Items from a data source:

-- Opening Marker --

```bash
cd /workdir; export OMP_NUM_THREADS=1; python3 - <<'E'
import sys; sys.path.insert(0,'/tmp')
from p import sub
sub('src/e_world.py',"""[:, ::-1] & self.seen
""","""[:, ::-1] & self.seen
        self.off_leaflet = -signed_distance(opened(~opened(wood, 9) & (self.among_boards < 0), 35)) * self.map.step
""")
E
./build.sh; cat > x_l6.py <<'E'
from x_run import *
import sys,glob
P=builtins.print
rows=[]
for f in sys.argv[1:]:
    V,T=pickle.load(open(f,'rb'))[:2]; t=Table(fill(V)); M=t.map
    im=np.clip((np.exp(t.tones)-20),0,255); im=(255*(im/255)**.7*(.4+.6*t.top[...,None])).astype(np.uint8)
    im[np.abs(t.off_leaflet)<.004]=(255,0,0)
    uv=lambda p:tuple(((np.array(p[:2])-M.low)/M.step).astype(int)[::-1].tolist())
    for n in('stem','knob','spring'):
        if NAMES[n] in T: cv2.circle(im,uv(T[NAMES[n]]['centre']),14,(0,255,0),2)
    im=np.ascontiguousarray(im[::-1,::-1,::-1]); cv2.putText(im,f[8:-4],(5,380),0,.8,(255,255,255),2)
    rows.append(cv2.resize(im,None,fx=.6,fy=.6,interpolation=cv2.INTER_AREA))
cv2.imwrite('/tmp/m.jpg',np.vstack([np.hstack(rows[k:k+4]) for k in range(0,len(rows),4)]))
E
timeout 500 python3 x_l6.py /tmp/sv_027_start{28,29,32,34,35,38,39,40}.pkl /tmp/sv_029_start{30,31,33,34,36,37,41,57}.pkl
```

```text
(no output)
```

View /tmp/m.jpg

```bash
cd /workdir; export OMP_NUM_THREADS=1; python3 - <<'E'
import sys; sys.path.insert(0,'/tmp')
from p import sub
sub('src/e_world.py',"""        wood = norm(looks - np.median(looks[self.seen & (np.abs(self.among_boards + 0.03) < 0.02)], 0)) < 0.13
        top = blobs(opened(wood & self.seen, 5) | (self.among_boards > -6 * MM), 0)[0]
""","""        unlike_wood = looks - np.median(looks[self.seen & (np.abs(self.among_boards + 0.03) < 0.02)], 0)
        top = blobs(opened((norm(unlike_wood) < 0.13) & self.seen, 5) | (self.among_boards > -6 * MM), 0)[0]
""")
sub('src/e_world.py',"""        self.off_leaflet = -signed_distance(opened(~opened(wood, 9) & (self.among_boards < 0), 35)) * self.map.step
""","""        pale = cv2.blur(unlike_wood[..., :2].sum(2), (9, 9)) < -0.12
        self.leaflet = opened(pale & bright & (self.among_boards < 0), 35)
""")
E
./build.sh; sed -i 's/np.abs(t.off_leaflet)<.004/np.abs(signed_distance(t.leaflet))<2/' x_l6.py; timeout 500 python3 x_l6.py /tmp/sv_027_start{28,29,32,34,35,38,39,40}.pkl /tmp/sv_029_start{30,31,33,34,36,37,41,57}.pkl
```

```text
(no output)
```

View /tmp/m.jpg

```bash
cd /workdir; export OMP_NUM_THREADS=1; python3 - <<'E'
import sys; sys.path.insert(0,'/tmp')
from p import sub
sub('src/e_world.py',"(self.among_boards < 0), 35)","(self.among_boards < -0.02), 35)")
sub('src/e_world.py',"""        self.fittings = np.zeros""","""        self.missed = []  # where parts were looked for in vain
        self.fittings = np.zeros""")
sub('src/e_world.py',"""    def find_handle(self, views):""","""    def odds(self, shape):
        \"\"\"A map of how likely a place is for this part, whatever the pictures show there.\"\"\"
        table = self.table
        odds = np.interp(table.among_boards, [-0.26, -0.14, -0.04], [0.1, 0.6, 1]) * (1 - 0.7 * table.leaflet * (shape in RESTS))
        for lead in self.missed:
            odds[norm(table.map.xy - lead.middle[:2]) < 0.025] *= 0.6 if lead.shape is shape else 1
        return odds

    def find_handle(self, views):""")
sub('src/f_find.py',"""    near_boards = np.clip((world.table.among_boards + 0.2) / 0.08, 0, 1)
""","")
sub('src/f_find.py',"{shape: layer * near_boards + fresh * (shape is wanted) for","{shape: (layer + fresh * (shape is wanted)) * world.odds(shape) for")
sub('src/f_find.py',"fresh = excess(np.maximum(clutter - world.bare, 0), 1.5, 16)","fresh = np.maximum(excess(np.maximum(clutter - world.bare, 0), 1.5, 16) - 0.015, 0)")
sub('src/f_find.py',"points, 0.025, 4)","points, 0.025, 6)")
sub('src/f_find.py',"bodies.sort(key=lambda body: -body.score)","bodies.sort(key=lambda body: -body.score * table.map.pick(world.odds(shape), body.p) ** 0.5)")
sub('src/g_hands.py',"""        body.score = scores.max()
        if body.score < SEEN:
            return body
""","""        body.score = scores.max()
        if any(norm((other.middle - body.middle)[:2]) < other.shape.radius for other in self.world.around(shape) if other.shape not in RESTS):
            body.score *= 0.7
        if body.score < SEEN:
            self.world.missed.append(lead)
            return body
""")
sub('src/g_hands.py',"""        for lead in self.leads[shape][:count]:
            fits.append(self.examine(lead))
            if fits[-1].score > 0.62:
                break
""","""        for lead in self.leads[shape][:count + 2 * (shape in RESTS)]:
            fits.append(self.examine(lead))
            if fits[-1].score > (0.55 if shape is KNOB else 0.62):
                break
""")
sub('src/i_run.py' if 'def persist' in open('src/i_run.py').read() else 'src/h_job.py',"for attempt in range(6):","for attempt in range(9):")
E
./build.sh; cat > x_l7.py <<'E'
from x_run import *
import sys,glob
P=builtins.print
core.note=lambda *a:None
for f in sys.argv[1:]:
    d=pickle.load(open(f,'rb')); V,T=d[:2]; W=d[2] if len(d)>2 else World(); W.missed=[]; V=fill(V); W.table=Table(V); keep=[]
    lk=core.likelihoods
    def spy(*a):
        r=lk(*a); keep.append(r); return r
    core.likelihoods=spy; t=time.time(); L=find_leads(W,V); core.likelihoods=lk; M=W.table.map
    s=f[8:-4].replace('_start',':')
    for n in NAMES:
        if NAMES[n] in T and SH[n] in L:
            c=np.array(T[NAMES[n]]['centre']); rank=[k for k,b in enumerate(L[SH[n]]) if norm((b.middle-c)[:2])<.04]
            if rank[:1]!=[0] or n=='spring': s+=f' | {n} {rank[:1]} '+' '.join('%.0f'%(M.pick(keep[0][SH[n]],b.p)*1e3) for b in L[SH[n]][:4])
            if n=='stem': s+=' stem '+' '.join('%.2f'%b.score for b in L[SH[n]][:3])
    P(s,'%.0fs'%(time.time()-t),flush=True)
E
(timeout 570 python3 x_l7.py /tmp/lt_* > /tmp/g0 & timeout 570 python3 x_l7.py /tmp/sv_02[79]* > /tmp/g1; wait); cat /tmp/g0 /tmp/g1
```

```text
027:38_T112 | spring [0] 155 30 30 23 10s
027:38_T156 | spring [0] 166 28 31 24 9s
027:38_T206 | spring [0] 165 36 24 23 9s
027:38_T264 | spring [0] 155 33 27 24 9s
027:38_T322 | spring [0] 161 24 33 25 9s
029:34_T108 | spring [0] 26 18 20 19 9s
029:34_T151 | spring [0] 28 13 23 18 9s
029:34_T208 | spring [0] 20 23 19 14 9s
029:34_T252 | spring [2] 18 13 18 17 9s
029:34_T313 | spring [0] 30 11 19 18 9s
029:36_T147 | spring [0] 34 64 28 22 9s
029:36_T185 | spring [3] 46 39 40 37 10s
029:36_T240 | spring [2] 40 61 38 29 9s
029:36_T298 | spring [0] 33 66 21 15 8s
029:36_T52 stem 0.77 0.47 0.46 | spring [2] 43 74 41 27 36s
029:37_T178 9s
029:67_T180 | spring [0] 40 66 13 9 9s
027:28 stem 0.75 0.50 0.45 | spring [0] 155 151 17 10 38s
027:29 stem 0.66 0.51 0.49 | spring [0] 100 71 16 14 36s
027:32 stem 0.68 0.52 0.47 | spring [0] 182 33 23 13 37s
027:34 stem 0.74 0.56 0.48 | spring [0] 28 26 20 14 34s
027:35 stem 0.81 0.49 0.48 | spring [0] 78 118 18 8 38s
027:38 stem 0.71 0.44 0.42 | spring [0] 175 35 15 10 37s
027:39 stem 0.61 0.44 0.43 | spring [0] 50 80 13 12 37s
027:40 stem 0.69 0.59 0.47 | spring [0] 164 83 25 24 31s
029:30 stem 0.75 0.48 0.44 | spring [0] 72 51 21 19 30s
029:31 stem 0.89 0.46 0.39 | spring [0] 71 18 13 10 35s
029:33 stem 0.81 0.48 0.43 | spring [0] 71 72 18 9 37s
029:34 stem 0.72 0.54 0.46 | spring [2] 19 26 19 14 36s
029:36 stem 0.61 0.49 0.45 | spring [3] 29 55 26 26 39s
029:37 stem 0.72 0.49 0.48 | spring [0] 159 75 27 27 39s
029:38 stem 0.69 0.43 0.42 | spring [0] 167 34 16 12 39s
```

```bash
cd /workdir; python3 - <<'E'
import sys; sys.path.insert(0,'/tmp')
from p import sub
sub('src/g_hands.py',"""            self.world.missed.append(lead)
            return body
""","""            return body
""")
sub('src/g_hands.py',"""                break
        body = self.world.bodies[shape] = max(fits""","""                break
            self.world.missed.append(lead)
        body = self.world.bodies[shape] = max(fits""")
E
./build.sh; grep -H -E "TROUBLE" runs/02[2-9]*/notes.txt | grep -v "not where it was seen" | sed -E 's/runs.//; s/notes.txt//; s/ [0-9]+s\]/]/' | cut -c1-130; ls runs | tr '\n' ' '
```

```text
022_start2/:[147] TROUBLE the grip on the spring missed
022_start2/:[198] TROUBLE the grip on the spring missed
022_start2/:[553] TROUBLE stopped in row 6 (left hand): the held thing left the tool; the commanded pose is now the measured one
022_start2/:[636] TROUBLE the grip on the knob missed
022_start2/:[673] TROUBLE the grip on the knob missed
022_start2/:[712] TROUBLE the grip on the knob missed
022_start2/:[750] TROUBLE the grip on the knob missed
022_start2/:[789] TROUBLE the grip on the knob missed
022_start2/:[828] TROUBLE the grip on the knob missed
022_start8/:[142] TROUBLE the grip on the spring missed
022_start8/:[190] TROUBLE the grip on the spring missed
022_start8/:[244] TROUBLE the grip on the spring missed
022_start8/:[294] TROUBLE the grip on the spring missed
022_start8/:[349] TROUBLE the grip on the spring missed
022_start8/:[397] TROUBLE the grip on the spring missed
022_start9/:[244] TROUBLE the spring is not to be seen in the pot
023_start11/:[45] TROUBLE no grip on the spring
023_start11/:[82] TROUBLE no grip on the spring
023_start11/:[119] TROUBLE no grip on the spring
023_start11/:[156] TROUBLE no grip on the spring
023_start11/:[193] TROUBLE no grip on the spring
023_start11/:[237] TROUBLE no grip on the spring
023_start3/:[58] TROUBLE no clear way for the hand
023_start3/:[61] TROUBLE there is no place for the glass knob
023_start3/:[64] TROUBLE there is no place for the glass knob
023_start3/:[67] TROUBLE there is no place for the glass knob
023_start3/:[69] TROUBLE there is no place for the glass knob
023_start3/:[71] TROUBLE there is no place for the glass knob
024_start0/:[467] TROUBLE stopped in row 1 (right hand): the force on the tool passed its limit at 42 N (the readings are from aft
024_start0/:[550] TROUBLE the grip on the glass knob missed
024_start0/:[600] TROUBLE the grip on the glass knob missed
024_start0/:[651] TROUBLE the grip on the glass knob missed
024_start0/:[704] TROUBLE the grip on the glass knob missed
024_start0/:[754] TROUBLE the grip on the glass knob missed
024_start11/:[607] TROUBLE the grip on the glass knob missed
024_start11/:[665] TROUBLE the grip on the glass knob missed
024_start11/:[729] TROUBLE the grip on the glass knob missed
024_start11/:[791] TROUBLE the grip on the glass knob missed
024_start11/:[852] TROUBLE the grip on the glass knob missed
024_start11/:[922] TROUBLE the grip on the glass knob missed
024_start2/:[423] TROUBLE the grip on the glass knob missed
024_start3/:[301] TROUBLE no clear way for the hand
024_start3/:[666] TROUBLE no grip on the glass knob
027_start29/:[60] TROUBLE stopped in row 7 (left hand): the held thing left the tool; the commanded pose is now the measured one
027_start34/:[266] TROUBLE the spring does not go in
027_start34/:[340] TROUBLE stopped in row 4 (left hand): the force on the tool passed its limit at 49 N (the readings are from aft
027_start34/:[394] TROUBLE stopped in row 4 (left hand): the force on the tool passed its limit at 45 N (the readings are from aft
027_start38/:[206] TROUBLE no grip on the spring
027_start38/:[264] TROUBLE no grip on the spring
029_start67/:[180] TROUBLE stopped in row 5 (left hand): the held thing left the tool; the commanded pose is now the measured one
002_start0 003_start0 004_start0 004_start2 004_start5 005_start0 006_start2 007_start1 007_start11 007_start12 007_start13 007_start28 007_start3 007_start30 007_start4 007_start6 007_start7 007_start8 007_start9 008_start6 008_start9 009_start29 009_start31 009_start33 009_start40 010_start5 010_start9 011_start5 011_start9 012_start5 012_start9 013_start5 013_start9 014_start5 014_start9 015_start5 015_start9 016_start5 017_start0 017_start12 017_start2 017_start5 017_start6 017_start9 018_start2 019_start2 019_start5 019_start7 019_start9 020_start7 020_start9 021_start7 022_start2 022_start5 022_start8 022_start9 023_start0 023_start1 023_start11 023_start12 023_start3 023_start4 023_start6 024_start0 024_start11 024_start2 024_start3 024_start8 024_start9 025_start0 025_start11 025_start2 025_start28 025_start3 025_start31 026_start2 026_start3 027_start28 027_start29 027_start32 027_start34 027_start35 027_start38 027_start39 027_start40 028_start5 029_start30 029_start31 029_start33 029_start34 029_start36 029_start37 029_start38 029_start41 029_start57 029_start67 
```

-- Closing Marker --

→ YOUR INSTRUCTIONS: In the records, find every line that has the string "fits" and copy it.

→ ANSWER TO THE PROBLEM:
            fits.append(self.examine(lead))
            if fits[-1].score > 0.62:
            fits.append(self.examine(lead))
            if fits[-1].score > (0.55 if shape is KNOB else 0.62):
        body = self.world.bodies[shape] = max(fits""","""                break
        body = self.world.bodies[shape] = max(fits""")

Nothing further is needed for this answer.